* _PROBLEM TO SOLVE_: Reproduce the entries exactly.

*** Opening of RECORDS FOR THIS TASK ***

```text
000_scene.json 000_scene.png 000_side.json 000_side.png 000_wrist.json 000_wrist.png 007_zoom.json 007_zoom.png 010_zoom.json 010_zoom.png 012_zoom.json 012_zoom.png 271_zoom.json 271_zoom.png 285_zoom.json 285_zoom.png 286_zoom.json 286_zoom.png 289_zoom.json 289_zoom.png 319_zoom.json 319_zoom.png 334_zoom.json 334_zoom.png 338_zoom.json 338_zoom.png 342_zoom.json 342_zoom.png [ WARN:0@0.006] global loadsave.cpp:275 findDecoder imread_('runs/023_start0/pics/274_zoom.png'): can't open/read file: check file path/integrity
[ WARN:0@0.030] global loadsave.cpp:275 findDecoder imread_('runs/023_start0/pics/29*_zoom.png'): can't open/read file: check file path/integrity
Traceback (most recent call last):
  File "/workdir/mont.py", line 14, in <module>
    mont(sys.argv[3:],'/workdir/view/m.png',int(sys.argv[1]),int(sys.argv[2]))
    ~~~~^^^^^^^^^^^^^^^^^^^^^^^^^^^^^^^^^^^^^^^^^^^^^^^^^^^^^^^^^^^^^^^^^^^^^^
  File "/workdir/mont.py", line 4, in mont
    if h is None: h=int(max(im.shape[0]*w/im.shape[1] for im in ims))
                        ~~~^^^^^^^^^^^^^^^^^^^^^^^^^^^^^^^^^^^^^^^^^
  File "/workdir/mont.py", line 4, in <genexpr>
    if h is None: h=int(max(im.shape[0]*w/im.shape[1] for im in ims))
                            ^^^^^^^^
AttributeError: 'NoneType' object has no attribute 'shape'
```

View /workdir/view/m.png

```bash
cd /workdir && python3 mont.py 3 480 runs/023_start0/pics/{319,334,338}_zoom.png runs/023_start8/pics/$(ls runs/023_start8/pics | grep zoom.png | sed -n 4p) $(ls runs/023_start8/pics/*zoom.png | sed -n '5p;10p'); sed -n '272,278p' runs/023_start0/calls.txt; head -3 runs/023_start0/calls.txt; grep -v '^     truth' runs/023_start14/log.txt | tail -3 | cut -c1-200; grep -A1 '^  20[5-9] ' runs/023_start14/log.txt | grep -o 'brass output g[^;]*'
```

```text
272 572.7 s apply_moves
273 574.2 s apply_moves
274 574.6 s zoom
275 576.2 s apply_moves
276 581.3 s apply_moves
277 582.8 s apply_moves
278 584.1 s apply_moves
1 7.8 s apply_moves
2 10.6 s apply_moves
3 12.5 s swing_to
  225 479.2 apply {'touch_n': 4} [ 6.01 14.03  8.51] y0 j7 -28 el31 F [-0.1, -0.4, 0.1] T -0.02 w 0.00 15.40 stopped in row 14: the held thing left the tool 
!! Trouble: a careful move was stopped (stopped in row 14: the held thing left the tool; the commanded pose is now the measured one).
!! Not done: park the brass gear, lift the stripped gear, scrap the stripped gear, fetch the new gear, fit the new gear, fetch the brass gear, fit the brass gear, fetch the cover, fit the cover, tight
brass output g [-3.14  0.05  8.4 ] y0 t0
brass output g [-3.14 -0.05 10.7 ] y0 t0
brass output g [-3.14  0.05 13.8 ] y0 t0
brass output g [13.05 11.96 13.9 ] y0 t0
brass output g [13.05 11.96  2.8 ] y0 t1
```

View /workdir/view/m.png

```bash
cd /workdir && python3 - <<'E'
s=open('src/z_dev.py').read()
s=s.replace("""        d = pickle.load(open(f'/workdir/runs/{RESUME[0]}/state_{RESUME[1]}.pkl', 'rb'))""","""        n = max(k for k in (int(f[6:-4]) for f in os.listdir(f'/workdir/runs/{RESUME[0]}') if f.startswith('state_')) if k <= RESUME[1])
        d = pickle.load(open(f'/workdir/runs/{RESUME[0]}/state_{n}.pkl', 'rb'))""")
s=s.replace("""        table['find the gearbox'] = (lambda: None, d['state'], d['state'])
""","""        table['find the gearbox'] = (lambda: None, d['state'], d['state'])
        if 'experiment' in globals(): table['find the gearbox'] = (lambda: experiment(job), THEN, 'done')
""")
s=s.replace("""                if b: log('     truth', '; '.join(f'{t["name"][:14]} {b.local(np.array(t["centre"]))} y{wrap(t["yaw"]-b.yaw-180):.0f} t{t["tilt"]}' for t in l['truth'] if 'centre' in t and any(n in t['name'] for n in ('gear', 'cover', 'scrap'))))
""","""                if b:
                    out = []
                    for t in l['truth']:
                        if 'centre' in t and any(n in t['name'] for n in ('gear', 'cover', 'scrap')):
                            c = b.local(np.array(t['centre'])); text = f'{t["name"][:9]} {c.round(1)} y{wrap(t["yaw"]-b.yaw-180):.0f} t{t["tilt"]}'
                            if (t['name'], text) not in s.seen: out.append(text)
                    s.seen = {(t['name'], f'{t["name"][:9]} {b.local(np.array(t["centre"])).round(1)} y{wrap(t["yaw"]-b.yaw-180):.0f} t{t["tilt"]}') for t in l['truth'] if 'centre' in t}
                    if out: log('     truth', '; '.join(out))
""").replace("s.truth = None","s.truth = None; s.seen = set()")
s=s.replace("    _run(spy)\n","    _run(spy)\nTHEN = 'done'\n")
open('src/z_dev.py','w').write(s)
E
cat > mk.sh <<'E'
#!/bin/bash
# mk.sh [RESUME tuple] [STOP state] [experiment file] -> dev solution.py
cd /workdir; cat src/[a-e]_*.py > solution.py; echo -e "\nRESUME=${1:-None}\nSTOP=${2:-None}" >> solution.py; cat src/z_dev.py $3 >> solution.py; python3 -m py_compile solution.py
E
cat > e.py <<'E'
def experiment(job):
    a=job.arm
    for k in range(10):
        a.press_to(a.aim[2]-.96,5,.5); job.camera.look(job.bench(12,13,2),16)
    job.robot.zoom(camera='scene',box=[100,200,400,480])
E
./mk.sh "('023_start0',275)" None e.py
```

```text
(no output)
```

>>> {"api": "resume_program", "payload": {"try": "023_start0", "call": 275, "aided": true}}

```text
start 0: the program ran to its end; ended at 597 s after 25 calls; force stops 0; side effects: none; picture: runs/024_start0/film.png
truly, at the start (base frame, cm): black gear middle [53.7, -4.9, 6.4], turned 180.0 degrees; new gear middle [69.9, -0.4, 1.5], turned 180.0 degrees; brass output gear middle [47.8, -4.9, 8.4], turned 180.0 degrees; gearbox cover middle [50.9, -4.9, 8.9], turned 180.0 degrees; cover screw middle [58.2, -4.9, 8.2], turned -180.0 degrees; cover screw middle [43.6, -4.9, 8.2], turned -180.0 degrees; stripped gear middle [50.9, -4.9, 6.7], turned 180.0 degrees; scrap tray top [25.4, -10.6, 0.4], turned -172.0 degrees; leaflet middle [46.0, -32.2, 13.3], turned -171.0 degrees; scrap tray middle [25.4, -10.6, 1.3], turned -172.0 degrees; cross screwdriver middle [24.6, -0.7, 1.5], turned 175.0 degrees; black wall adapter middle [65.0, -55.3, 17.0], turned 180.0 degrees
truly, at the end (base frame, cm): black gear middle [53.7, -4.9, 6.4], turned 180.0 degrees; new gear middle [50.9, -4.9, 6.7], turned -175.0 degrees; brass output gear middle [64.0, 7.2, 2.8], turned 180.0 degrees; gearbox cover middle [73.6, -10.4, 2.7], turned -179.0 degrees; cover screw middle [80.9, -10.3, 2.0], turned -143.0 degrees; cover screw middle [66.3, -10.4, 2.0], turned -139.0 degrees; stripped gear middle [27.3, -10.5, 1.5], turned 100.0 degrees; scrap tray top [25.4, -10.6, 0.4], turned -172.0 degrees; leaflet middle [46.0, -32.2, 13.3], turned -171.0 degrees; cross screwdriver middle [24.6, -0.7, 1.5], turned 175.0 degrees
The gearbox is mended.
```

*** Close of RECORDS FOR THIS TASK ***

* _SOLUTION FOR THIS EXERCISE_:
```text
000_scene.json 000_scene.png 000_side.json 000_side.png 000_wrist.json 000_wrist.png 007_zoom.json 007_zoom.png 010_zoom.json 010_zoom.png 012_zoom.json 012_zoom.png 271_zoom.json 271_zoom.png 285_zoom.json 285_zoom.png 286_zoom.json 286_zoom.png 289_zoom.json 289_zoom.png 319_zoom.json 319_zoom.png 334_zoom.json 334_zoom.png 338_zoom.json 338_zoom.png 342_zoom.json 342_zoom.png [ WARN:0@0.006] global loadsave.cpp:275 findDecoder imread_('runs/023_start0/pics/274_zoom.png'): can't open/read file: check file path/integrity
[ WARN:0@0.030] global loadsave.cpp:275 findDecoder imread_('runs/023_start0/pics/29*_zoom.png'): can't open/read file: check file path/integrity
Traceback (most recent call last):
  File "/workdir/mont.py", line 14, in <module>
    mont(sys.argv[3:],'/workdir/view/m.png',int(sys.argv[1]),int(sys.argv[2]))
    ~~~~^^^^^^^^^^^^^^^^^^^^^^^^^^^^^^^^^^^^^^^^^^^^^^^^^^^^^^^^^^^^^^^^^^^^^^
  File "/workdir/mont.py", line 4, in mont
    if h is None: h=int(max(im.shape[0]*w/im.shape[1] for im in ims))
                        ~~~^^^^^^^^^^^^^^^^^^^^^^^^^^^^^^^^^^^^^^^^^
  File "/workdir/mont.py", line 4, in <genexpr>
    if h is None: h=int(max(im.shape[0]*w/im.shape[1] for im in ims))
                            ^^^^^^^^
AttributeError: 'NoneType' object has no attribute 'shape'
```

View /workdir/view/m.png

```bash
cd /workdir && python3 mont.py 3 480 runs/023_start0/pics/{319,334,338}_zoom.png runs/023_start8/pics/$(ls runs/023_start8/pics | grep zoom.png | sed -n 4p) $(ls runs/023_start8/pics/*zoom.png | sed -n '5p;10p'); sed -n '272,278p' runs/023_start0/calls.txt; head -3 runs/023_start0/calls.txt; grep -v '^     truth' runs/023_start14/log.txt | tail -3 | cut -c1-200; grep -A1 '^  20[5-9] ' runs/023_start14/log.txt | grep -o 'brass output g[^;]*'
```

```text
272 572.7 s apply_moves
273 574.2 s apply_moves
274 574.6 s zoom
275 576.2 s apply_moves
276 581.3 s apply_moves
277 582.8 s apply_moves
278 584.1 s apply_moves
1 7.8 s apply_moves
2 10.6 s apply_moves
3 12.5 s swing_to
  225 479.2 apply {'touch_n': 4} [ 6.01 14.03  8.51] y0 j7 -28 el31 F [-0.1, -0.4, 0.1] T -0.02 w 0.00 15.40 stopped in row 14: the held thing left the tool 
!! Trouble: a careful move was stopped (stopped in row 14: the held thing left the tool; the commanded pose is now the measured one).
!! Not done: park the brass gear, lift the stripped gear, scrap the stripped gear, fetch the new gear, fit the new gear, fetch the brass gear, fit the brass gear, fetch the cover, fit the cover, tight
brass output g [-3.14  0.05  8.4 ] y0 t0
brass output g [-3.14 -0.05 10.7 ] y0 t0
brass output g [-3.14  0.05 13.8 ] y0 t0
brass output g [13.05 11.96 13.9 ] y0 t0
brass output g [13.05 11.96  2.8 ] y0 t1
```

View /workdir/view/m.png

```bash
cd /workdir && python3 - <<'E'
s=open('src/z_dev.py').read()
s=s.replace("""        d = pickle.load(open(f'/workdir/runs/{RESUME[0]}/state_{RESUME[1]}.pkl', 'rb'))""","""        n = max(k for k in (int(f[6:-4]) for f in os.listdir(f'/workdir/runs/{RESUME[0]}') if f.startswith('state_')) if k <= RESUME[1])
        d = pickle.load(open(f'/workdir/runs/{RESUME[0]}/state_{n}.pkl', 'rb'))""")
s=s.replace("""        table['find the gearbox'] = (lambda: None, d['state'], d['state'])
""","""        table['find the gearbox'] = (lambda: None, d['state'], d['state'])
        if 'experiment' in globals(): table['find the gearbox'] = (lambda: experiment(job), THEN, 'done')
""")
s=s.replace("""                if b: log('     truth', '; '.join(f'{t["name"][:14]} {b.local(np.array(t["centre"]))} y{wrap(t["yaw"]-b.yaw-180):.0f} t{t["tilt"]}' for t in l['truth'] if 'centre' in t and any(n in t['name'] for n in ('gear', 'cover', 'scrap'))))
""","""                if b:
                    out = []
                    for t in l['truth']:
                        if 'centre' in t and any(n in t['name'] for n in ('gear', 'cover', 'scrap')):
                            c = b.local(np.array(t['centre'])); text = f'{t["name"][:9]} {c.round(1)} y{wrap(t["yaw"]-b.yaw-180):.0f} t{t["tilt"]}'
                            if (t['name'], text) not in s.seen: out.append(text)
                    s.seen = {(t['name'], f'{t["name"][:9]} {b.local(np.array(t["centre"])).round(1)} y{wrap(t["yaw"]-b.yaw-180):.0f} t{t["tilt"]}') for t in l['truth'] if 'centre' in t}
                    if out: log('     truth', '; '.join(out))
""").replace("s.truth = None","s.truth = None; s.seen = set()")
s=s.replace("    _run(spy)\n","    _run(spy)\nTHEN = 'done'\n")
open('src/z_dev.py','w').write(s)
E
cat > mk.sh <<'E'
#!/bin/bash
# mk.sh [RESUME tuple] [STOP state] [experiment file] -> dev solution.py
cd /workdir; cat src/[a-e]_*.py > solution.py; echo -e "\nRESUME=${1:-None}\nSTOP=${2:-None}" >> solution.py; cat src/z_dev.py $3 >> solution.py; python3 -m py_compile solution.py
E
cat > e.py <<'E'
def experiment(job):
    a=job.arm
    for k in range(10):
        a.press_to(a.aim[2]-.96,5,.5); job.camera.look(job.bench(12,13,2),16)
    job.robot.zoom(camera='scene',box=[100,200,400,480])
E
./mk.sh "('023_start0',275)" None e.py
```

```text
(no output)
```

>>> {"api": "resume_program", "payload": {"try": "023_start0", "call": 275, "aided": true}}

```text
start 0: the program ran to its end; ended at 597 s after 25 calls; force stops 0; side effects: none; picture: runs/024_start0/film.png
truly, at the start (base frame, cm): black gear middle [53.7, -4.9, 6.4], turned 180.0 degrees; new gear middle [69.9, -0.4, 1.5], turned 180.0 degrees; brass output gear middle [47.8, -4.9, 8.4], turned 180.0 degrees; gearbox cover middle [50.9, -4.9, 8.9], turned 180.0 degrees; cover screw middle [58.2, -4.9, 8.2], turned -180.0 degrees; cover screw middle [43.6, -4.9, 8.2], turned -180.0 degrees; stripped gear middle [50.9, -4.9, 6.7], turned 180.0 degrees; scrap tray top [25.4, -10.6, 0.4], turned -172.0 degrees; leaflet middle [46.0, -32.2, 13.3], turned -171.0 degrees; scrap tray middle [25.4, -10.6, 1.3], turned -172.0 degrees; cross screwdriver middle [24.6, -0.7, 1.5], turned 175.0 degrees; black wall adapter middle [65.0, -55.3, 17.0], turned 180.0 degrees
truly, at the end (base frame, cm): black gear middle [53.7, -4.9, 6.4], turned 180.0 degrees; new gear middle [50.9, -4.9, 6.7], turned -175.0 degrees; brass output gear middle [64.0, 7.2, 2.8], turned 180.0 degrees; gearbox cover middle [73.6, -10.4, 2.7], turned -179.0 degrees; cover screw middle [80.9, -10.3, 2.0], turned -143.0 degrees; cover screw middle [66.3, -10.4, 2.0], turned -139.0 degrees; stripped gear middle [27.3, -10.5, 1.5], turned 100.0 degrees; scrap tray top [25.4, -10.6, 0.4], turned -172.0 degrees; leaflet middle [46.0, -32.2, 13.3], turned -171.0 degrees; cross screwdriver middle [24.6, -0.7, 1.5], turned 175.0 degrees
The gearbox is mended.
```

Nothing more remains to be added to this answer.